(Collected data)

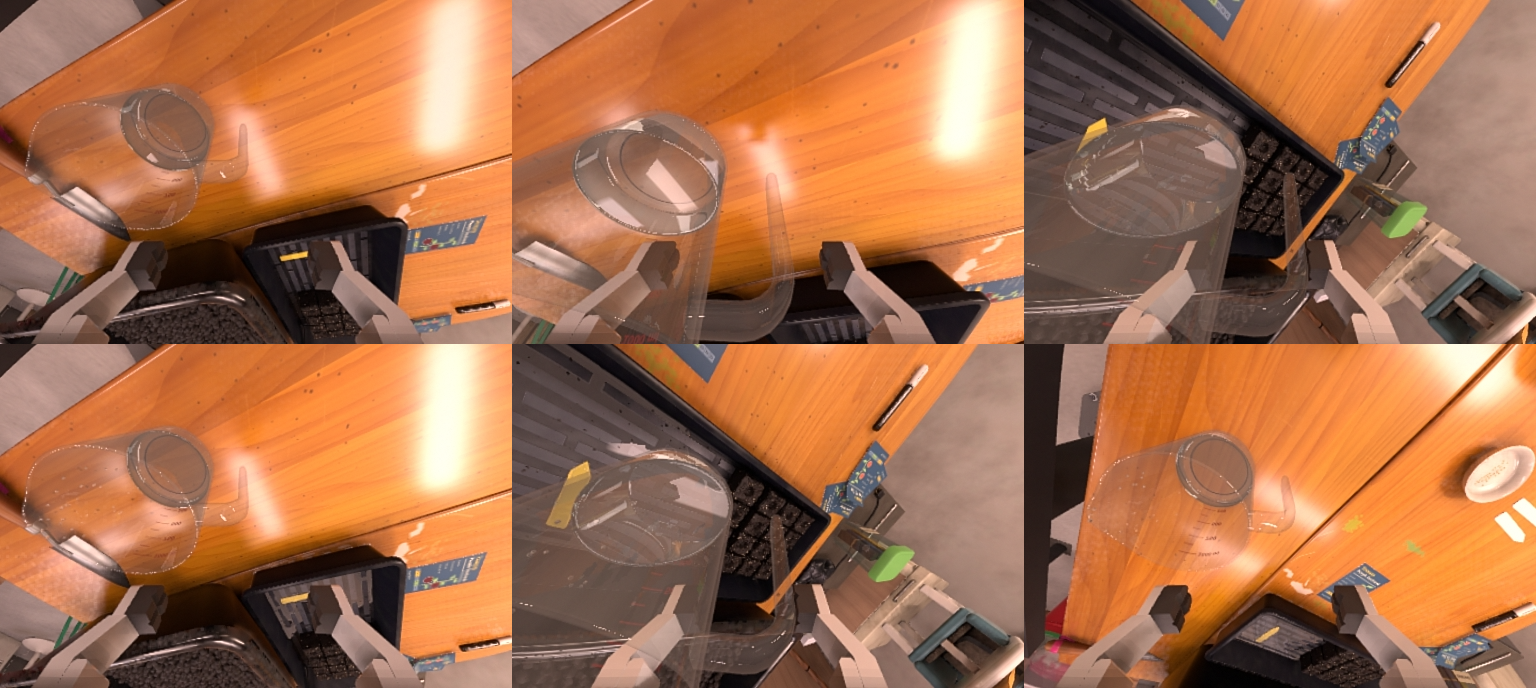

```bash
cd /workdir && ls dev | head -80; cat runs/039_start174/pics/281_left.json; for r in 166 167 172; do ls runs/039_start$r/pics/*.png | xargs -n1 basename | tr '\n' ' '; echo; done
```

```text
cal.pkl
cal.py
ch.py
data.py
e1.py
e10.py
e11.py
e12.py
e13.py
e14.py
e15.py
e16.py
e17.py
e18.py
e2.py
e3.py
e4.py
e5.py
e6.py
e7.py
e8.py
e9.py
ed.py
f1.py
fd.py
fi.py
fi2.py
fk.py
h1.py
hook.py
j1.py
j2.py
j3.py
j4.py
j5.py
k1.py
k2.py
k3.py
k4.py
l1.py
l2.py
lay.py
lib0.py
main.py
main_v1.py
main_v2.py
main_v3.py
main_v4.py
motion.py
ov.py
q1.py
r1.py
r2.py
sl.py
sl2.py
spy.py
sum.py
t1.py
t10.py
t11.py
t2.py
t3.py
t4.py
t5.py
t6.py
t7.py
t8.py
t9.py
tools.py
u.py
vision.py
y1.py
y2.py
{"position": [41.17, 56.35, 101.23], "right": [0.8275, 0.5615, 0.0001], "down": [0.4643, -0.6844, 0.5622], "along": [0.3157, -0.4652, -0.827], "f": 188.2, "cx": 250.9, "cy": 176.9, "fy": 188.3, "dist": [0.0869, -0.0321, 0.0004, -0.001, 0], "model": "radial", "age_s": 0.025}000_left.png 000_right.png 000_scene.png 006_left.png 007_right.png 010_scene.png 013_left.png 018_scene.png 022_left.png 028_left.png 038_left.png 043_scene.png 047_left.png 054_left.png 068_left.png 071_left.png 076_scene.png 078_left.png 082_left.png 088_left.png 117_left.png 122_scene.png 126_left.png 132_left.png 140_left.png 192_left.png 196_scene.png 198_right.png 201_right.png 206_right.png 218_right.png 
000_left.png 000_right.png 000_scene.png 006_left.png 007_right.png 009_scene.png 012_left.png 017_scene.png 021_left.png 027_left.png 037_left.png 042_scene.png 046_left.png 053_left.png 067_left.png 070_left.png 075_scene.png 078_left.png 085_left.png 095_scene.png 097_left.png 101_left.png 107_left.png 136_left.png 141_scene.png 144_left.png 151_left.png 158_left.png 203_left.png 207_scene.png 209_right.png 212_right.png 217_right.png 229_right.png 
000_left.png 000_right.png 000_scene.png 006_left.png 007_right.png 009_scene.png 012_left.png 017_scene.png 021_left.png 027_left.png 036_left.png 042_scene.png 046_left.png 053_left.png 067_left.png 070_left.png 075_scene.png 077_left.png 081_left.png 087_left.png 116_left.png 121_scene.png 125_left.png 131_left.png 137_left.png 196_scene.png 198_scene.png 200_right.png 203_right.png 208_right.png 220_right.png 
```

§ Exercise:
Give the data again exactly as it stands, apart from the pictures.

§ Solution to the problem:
```bash
cd /workdir && ls dev | head -80; cat runs/039_start174/pics/281_left.json; for r in 166 167 172; do ls runs/039_start$r/pics/*.png | xargs -n1 basename | tr '\n' ' '; echo; done
```

```text
cal.pkl
cal.py
ch.py
data.py
e1.py
e10.py
e11.py
e12.py
e13.py
e14.py
e15.py
e16.py
e17.py
e18.py
e2.py
e3.py
e4.py
e5.py
e6.py
e7.py
e8.py
e9.py
ed.py
f1.py
fd.py
fi.py
fi2.py
fk.py
h1.py
hook.py
j1.py
j2.py
j3.py
j4.py
j5.py
k1.py
k2.py
k3.py
k4.py
l1.py
l2.py
lay.py
lib0.py
main.py
main_v1.py
main_v2.py
main_v3.py
main_v4.py
motion.py
ov.py
q1.py
r1.py
r2.py
sl.py
sl2.py
spy.py
sum.py
t1.py
t10.py
t11.py
t2.py
t3.py
t4.py
t5.py
t6.py
t7.py
t8.py
t9.py
tools.py
u.py
vision.py
y1.py
y2.py
{"position": [41.17, 56.35, 101.23], "right": [0.8275, 0.5615, 0.0001], "down": [0.4643, -0.6844, 0.5622], "along": [0.3157, -0.4652, -0.827], "f": 188.2, "cx": 250.9, "cy": 176.9, "fy": 188.3, "dist": [0.0869, -0.0321, 0.0004, -0.001, 0], "model": "radial", "age_s": 0.025}000_left.png 000_right.png 000_scene.png 006_left.png 007_right.png 010_scene.png 013_left.png 018_scene.png 022_left.png 028_left.png 038_left.png 043_scene.png 047_left.png 054_left.png 068_left.png 071_left.png 076_scene.png 078_left.png 082_left.png 088_left.png 117_left.png 122_scene.png 126_left.png 132_left.png 140_left.png 192_left.png 196_scene.png 198_right.png 201_right.png 206_right.png 218_right.png 
000_left.png 000_right.png 000_scene.png 006_left.png 007_right.png 009_scene.png 012_left.png 017_scene.png 021_left.png 027_left.png 037_left.png 042_scene.png 046_left.png 053_left.png 067_left.png 070_left.png 075_scene.png 078_left.png 085_left.png 095_scene.png 097_left.png 101_left.png 107_left.png 136_left.png 141_scene.png 144_left.png 151_left.png 158_left.png 203_left.png 207_scene.png 209_right.png 212_right.png 217_right.png 229_right.png 
000_left.png 000_right.png 000_scene.png 006_left.png 007_right.png 009_scene.png 012_left.png 017_scene.png 021_left.png 027_left.png 036_left.png 042_scene.png 046_left.png 053_left.png 067_left.png 070_left.png 075_scene.png 077_left.png 081_left.png 087_left.png 116_left.png 121_scene.png 125_left.png 131_left.png 137_left.png 196_scene.png 198_scene.png 200_right.png 203_right.png 208_right.png 220_right.png 
```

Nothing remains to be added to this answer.